Osteopaths believe that abnormalities in the structure or movement of the body can cause long term problems such as tension or headaches. Through massage, physical manipulation or touch they treat a range of problems including back pain, migraine, repetitive strain injury, sports injuries and arthritis.
You could be:
taking details of medical history, lifestyle and diet from new patients
assessing the patient's posture and how they move
using your sense of touch to feel for damaged bones, ligaments, muscles, nerves and joints (known as palpation)
taking patient's blood pressure
interpreting images from MRI scans and x-rays
carrying out manual treatment including stretching, soft or deep tissue massage and manipulation
treating each patient on average over two to six sessions
giving advice on posture, exercise and lifestyle to maintain health
advising your patient to see a doctor or other therapist.
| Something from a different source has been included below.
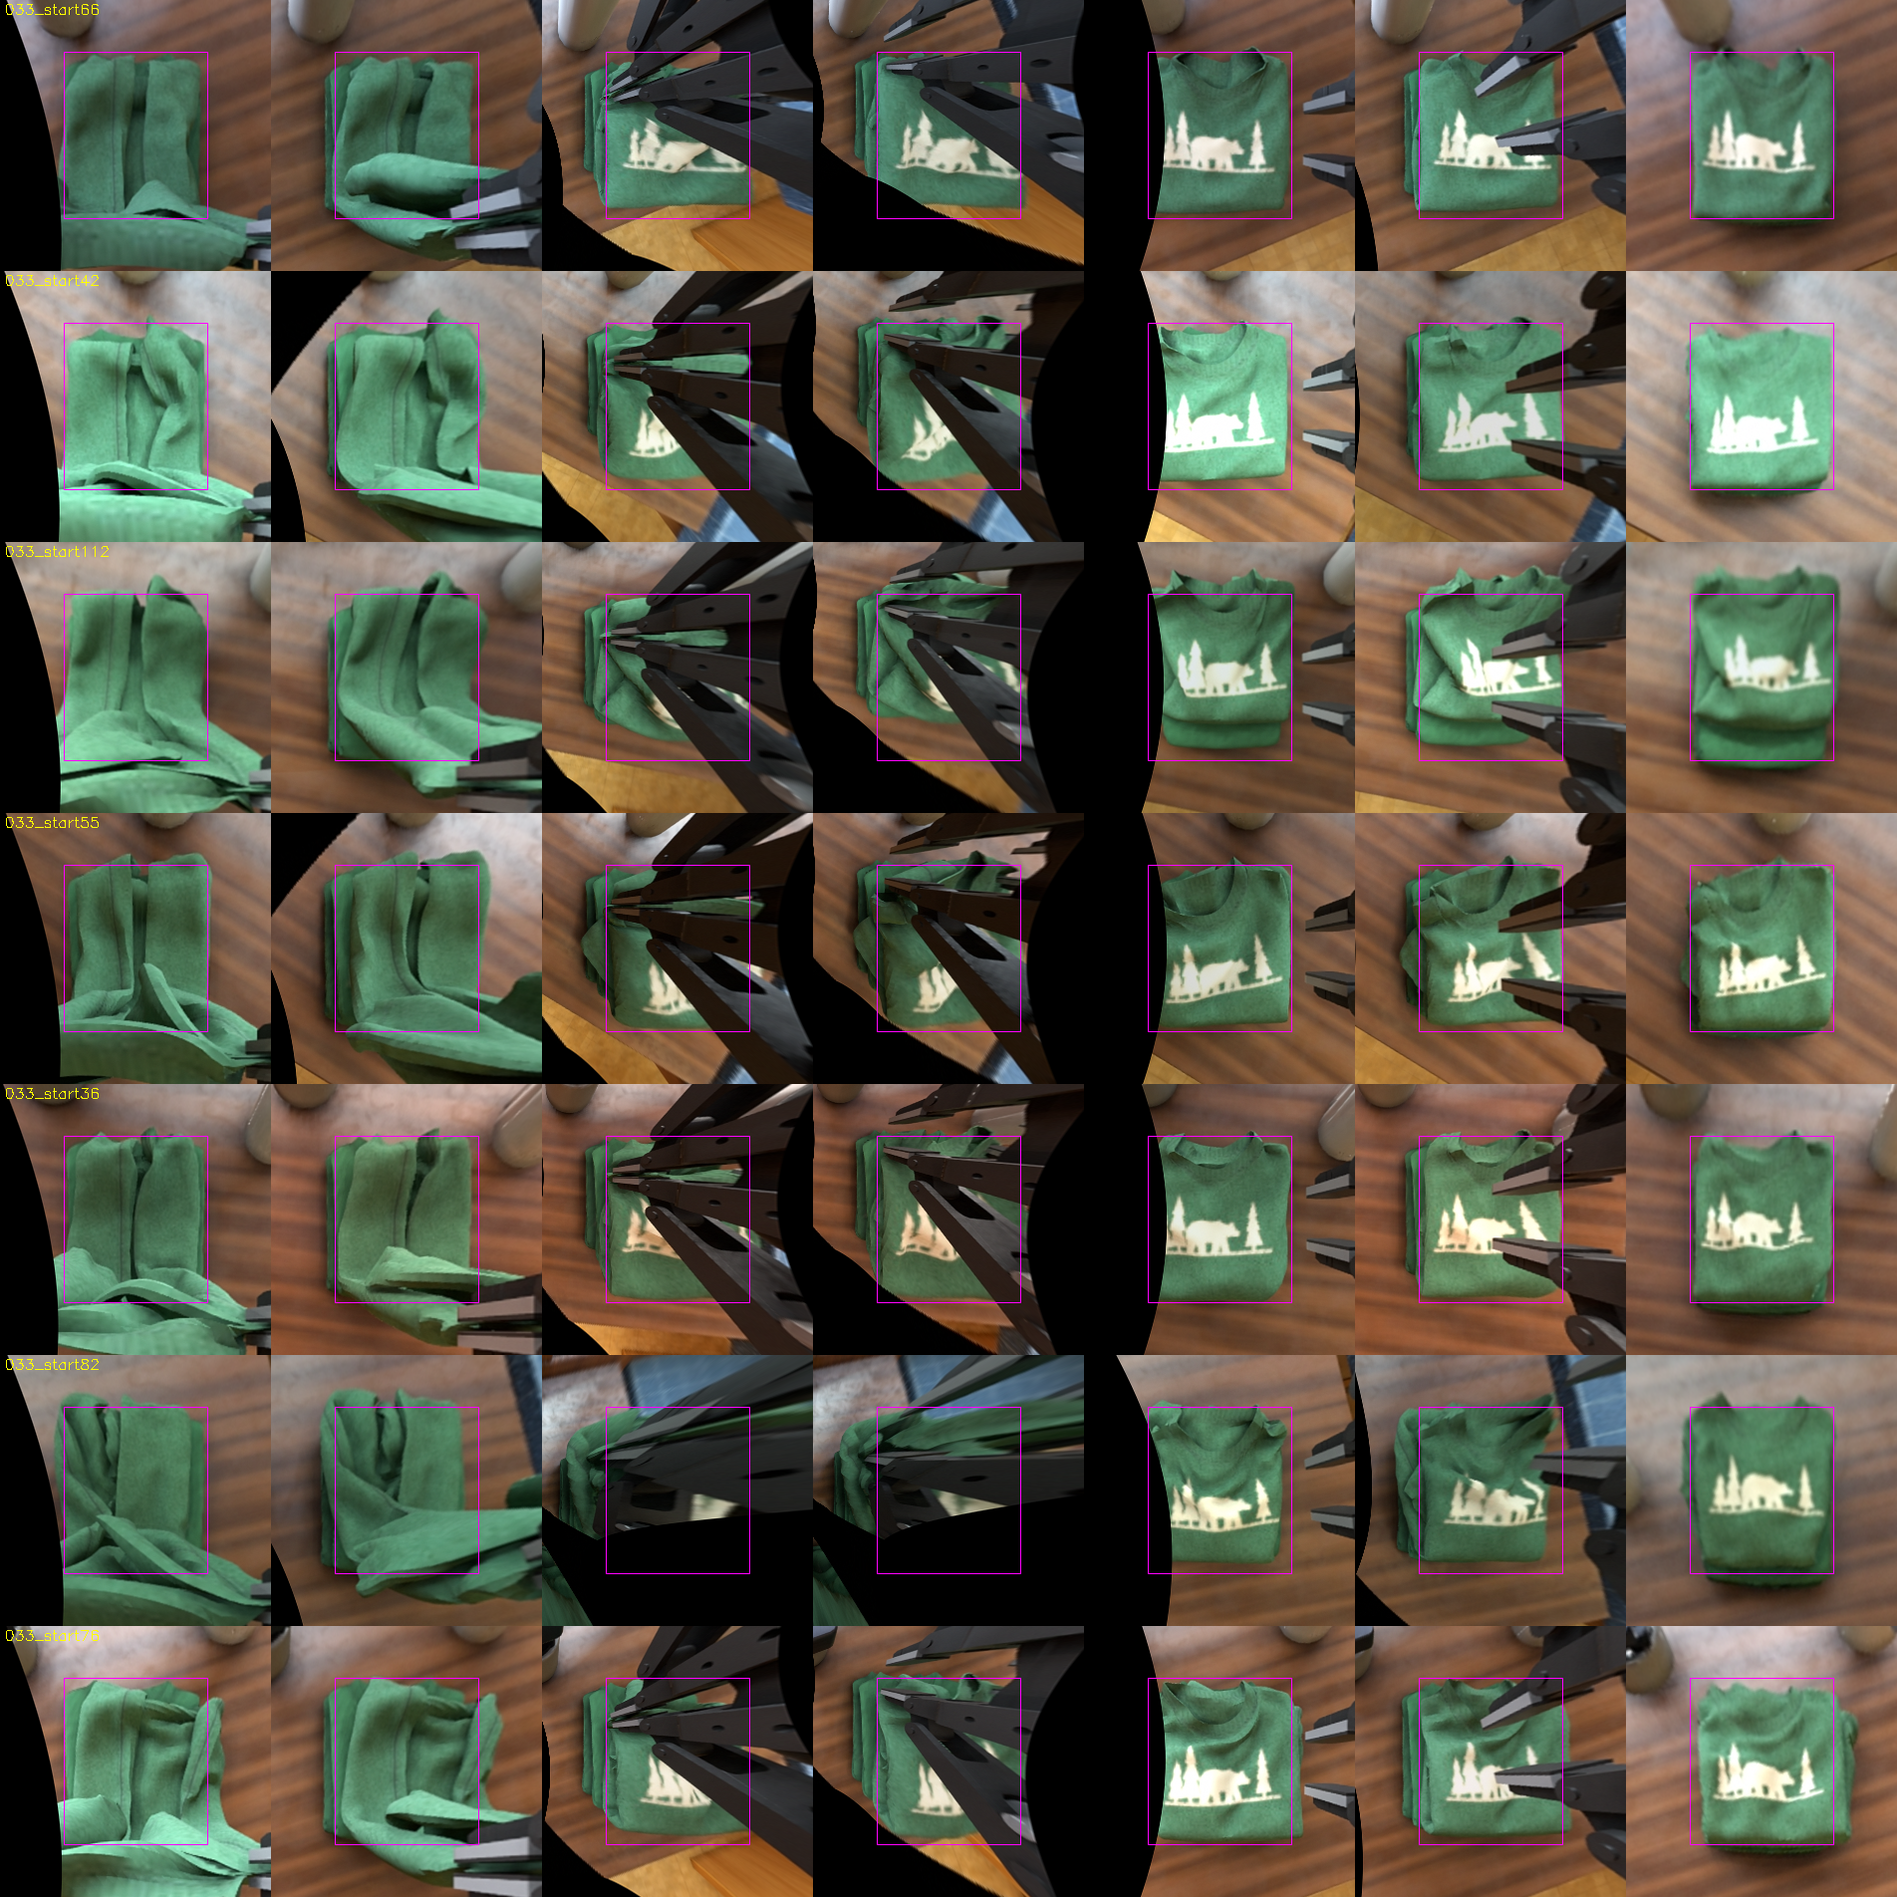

Most osteopaths are self-employed and charge rates per session, so their earnings will vary with the number of patients they see. A 30-minute session typically costs between £35 and £50. A new entrant building up a practice could earn £16,000 a year, rising to around £30,000 a year with experience. Osteopaths with well-established practices could earn up to £65,000 a year.
You work in a consulting room in a clinic, health centre or hospital.
You might work from your own home.
You may have to travel to visit patients in their homes, or at a sports club.
You may have to work early mornings, evenings or weekends to suit your clients.
By law, you must be registered with the General Osteopathic Council (GOsC) to work as an osteopath.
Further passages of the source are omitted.